We provide a better product at a cheaper price. If you want to put health care back in the hands of patients, this is the way to do it, he said. Its not all about the money. All these things about greedy doctors ruining the lives of the patients its just not true.
Rationed supplies, overloaded nurse's and Dr's, etc.....became the "cost-effectiveness" of the day.
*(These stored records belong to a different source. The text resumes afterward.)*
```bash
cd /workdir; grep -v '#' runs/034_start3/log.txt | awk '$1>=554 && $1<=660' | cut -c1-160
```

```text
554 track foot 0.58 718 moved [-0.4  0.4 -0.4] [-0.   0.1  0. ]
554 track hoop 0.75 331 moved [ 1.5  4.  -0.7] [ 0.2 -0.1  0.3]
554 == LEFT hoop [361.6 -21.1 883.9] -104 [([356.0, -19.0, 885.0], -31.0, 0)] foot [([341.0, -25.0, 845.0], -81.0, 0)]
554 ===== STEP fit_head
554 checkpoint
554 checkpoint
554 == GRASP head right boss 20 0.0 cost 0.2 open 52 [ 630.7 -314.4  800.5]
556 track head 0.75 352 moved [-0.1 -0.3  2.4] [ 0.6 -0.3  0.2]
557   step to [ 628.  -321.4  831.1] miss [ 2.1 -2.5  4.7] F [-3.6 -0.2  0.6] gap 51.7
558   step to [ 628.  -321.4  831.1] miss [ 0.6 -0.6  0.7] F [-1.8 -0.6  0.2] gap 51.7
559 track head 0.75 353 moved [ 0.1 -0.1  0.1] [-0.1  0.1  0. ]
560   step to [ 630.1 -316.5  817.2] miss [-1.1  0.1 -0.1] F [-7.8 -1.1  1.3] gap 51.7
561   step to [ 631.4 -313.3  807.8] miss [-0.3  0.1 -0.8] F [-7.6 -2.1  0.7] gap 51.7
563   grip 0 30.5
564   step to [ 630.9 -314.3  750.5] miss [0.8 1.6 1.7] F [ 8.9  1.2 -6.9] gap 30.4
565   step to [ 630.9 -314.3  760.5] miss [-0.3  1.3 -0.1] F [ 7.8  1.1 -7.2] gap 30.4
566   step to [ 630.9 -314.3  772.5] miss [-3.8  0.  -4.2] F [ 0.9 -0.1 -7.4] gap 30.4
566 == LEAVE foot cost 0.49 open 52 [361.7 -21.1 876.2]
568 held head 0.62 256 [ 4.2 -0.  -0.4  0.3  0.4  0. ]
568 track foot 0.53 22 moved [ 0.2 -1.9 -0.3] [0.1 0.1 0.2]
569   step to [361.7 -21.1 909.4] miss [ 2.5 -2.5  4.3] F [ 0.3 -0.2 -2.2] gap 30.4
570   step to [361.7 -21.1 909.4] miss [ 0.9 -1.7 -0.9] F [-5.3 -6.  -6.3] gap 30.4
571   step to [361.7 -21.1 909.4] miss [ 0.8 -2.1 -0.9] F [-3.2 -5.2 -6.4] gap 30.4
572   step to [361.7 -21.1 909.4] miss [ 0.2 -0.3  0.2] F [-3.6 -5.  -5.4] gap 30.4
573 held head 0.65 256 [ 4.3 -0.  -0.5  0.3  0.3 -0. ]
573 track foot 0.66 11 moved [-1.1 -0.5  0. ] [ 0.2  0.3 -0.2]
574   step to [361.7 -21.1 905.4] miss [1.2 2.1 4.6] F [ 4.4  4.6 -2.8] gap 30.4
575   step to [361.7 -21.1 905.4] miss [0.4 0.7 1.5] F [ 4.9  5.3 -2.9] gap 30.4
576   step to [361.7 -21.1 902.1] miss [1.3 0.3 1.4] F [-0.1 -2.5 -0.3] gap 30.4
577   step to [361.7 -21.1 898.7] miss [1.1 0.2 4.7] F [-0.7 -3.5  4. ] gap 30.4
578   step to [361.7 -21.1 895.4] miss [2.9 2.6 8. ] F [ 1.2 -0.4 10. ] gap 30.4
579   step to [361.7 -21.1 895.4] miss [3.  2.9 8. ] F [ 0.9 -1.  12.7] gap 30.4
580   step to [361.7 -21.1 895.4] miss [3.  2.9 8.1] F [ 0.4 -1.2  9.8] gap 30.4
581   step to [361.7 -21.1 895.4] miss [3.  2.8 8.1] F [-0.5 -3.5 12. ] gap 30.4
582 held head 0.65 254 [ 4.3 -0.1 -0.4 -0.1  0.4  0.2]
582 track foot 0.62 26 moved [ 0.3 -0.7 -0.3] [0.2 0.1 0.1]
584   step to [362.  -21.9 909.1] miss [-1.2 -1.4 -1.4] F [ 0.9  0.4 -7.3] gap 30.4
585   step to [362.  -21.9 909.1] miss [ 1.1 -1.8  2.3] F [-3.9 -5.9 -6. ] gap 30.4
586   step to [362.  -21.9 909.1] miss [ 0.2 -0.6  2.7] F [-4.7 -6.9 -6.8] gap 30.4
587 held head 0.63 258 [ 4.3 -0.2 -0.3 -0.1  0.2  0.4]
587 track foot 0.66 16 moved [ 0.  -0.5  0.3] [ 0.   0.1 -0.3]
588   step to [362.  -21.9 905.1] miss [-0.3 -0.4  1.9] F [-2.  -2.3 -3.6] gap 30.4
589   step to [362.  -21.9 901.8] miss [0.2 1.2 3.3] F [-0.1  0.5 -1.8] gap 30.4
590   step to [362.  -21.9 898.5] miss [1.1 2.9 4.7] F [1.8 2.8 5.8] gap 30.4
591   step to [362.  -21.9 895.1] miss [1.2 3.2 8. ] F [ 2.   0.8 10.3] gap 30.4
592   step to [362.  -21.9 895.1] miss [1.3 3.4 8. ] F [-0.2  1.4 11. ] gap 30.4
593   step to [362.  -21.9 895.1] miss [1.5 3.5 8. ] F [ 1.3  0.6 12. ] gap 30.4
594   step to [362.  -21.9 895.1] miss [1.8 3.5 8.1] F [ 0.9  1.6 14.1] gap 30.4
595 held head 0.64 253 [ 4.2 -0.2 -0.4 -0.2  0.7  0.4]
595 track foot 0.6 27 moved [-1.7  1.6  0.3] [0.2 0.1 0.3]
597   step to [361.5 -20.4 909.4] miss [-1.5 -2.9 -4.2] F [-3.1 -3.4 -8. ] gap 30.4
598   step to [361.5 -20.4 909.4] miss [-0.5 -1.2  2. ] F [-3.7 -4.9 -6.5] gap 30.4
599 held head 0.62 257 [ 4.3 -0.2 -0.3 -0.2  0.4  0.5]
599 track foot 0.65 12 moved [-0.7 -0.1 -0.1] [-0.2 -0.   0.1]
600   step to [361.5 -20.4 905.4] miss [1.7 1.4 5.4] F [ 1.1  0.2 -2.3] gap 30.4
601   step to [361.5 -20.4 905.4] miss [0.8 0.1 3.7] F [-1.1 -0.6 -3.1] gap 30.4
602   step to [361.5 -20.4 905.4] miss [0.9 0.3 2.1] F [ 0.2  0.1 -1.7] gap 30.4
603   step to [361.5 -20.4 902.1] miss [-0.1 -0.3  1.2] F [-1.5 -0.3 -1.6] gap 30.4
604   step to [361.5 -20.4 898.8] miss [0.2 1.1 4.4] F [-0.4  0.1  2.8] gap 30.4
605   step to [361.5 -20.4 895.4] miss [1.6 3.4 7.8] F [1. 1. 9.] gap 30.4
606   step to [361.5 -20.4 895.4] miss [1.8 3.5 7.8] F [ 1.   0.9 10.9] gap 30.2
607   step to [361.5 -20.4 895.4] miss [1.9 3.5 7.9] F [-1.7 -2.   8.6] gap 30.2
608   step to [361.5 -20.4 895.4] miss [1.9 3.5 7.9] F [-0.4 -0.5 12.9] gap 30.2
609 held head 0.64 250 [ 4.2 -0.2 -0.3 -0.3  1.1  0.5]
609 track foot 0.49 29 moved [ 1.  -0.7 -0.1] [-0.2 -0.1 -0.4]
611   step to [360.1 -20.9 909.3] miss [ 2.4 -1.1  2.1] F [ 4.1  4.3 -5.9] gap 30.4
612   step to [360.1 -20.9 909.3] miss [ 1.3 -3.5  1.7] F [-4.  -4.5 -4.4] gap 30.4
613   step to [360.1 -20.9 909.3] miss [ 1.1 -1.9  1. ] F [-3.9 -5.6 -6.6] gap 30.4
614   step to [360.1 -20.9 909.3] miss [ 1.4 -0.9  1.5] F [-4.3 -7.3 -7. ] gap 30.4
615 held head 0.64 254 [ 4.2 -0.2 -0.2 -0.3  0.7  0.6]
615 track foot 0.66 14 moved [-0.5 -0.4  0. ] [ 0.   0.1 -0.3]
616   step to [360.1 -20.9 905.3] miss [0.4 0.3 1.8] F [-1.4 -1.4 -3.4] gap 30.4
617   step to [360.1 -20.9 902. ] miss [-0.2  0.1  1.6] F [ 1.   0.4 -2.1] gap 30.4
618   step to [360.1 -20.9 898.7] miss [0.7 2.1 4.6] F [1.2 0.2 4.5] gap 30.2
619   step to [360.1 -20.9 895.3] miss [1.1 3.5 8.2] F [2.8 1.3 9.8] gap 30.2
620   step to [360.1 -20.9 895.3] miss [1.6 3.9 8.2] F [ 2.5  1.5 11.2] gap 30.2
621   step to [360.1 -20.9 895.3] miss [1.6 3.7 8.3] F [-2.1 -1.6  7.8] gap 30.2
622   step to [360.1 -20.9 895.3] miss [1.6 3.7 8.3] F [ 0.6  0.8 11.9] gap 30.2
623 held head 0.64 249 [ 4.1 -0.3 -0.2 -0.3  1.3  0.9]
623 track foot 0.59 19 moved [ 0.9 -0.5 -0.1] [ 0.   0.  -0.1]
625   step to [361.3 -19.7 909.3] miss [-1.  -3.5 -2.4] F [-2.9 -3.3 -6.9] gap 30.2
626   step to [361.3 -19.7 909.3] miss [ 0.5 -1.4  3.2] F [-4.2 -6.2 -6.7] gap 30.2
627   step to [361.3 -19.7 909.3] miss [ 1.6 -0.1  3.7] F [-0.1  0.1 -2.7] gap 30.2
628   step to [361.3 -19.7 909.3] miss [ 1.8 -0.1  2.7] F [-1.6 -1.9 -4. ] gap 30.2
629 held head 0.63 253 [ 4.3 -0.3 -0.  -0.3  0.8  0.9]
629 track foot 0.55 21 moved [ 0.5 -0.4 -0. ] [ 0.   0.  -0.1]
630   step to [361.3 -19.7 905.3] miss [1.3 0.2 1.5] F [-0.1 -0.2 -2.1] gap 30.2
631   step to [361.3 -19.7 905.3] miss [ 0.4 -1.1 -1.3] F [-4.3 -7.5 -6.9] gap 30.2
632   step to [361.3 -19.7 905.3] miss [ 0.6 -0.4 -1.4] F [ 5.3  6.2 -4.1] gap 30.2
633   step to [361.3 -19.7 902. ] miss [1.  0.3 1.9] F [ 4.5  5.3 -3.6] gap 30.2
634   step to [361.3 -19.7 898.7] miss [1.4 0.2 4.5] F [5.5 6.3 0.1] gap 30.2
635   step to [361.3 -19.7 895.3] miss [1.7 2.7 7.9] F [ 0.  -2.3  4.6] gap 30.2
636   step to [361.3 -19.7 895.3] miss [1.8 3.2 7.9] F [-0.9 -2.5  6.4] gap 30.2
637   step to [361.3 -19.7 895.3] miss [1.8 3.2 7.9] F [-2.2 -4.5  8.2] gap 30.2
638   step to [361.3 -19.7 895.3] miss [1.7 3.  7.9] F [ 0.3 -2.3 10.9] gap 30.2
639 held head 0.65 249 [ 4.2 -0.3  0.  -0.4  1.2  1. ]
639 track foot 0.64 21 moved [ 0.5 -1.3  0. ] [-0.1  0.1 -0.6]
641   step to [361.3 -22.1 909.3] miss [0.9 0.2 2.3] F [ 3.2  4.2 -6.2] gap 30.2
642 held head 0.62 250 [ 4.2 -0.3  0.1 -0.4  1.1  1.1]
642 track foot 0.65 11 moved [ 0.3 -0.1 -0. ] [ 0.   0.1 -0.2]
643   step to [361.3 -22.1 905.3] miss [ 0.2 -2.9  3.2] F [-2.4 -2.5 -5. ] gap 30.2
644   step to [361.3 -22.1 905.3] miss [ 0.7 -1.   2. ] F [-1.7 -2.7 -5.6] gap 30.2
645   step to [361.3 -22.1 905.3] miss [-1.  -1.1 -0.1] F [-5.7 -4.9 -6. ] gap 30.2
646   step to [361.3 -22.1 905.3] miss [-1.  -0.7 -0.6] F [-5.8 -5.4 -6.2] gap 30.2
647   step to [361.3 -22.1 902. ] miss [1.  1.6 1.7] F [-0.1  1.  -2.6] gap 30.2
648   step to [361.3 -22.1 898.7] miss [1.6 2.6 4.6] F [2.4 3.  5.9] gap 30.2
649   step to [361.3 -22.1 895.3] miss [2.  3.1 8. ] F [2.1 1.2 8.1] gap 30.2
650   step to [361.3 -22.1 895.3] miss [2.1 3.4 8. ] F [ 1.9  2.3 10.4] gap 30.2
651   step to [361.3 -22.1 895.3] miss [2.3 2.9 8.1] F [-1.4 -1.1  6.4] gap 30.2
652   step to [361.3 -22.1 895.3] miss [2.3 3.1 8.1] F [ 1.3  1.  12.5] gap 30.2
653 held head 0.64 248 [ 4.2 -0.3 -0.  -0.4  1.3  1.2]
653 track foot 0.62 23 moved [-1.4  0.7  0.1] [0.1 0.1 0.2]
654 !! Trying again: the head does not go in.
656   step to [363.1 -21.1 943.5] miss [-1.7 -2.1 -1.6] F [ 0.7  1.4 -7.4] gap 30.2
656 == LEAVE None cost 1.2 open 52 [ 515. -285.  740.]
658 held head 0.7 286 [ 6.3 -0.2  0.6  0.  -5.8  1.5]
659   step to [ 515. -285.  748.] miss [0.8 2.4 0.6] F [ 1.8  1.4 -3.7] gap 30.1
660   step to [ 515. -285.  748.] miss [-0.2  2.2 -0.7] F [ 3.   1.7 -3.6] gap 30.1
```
Things have been going downhill since.
” Are physician-owned medical groups a silver bullet for health care reform, a bad idea from yet another special interest group, or just one component of a larger reform package? “
The fallacy - the BIG LIE - behind all of the debate over health care ‘reform’ is the assumption, by virtually all sides/parties, that there must be a ‘silver bullet’, one-size-fits-all, ‘solution’......
Fallacy?? Yes - it assumes a homogeniety that doesn’t exist in nature... It ignores the fact that, having been built on Capitalist principles, this nation is comprised of an infinite number of ‘markets’, and what ‘works’in one region/state/county/city/neighborhood may be completely inappropriate for the next...
Add in a potentially infinite number of ‘suppliers’, who, by nature, will have differing ways of doing the same thing - some more efficient and effective, some less, and the ‘Silver Bullet’ chimera quickly collapses under its own internal contradictions....
I humbly submit my own free-market suggestions...
1) Tort Reform (sine qua non)
2) I’m no fan of the Commerce Clause, as misused and abused by Congress and the Courts, but one appropriate application would be to permit cross-state-border marketing and purchase of health insurance...
[Pretty vanilla, so far - here’s where it gets sticky... ;))
3) End tax and regulatory incentives for ‘employer-based’ health insurance. While we can’t outlaw health insurance as compensation completely, in a free-market context, this would have the effect of encouraging insurance companies to compete at the retail level - with auto insurance as a model... (Also with auto insurance as a model, leave it to the individual states to determine what ‘minimum coverage’ their citizens must carry...)
4) Weaken business and financial regulation of the health-care sector, while strengthening safety and efficacy regulation... Open the market to all comers, and let them thrive or fail on their merits....
Admittedly, this is a pretty bare-bones suggestion, with lots of details to be argued out, but I submit it as a starting point...
Flame away.....
I’m not going to flame you, because I tent to agree, especially with tort reform. I would also add limitations on the ability of insurers to offer group rates. I think these have the effect of locking-out individual consumers and small-businesses. However this could be done at the state level rather than by the feds.
Allowing interstate competition in health insurance would allow many individual and small consumers to join groups. There are MANY professional associations that offer various kinds of insurance, but who cannot afford to offer fifty different state-tailored plans for health insurance.
Reputation is king in medicine. (and elsewhere), and you do get what you pay for. If you own it, you stand behind it. Once you lose it, the door closes with loss of trust.
Under a nationalized health system, where would the buck actually stop? You don’t get something for nothing. If tort reform is not included, how would malpractice be able to be covered and the docs/hospitals still be able to earn a living?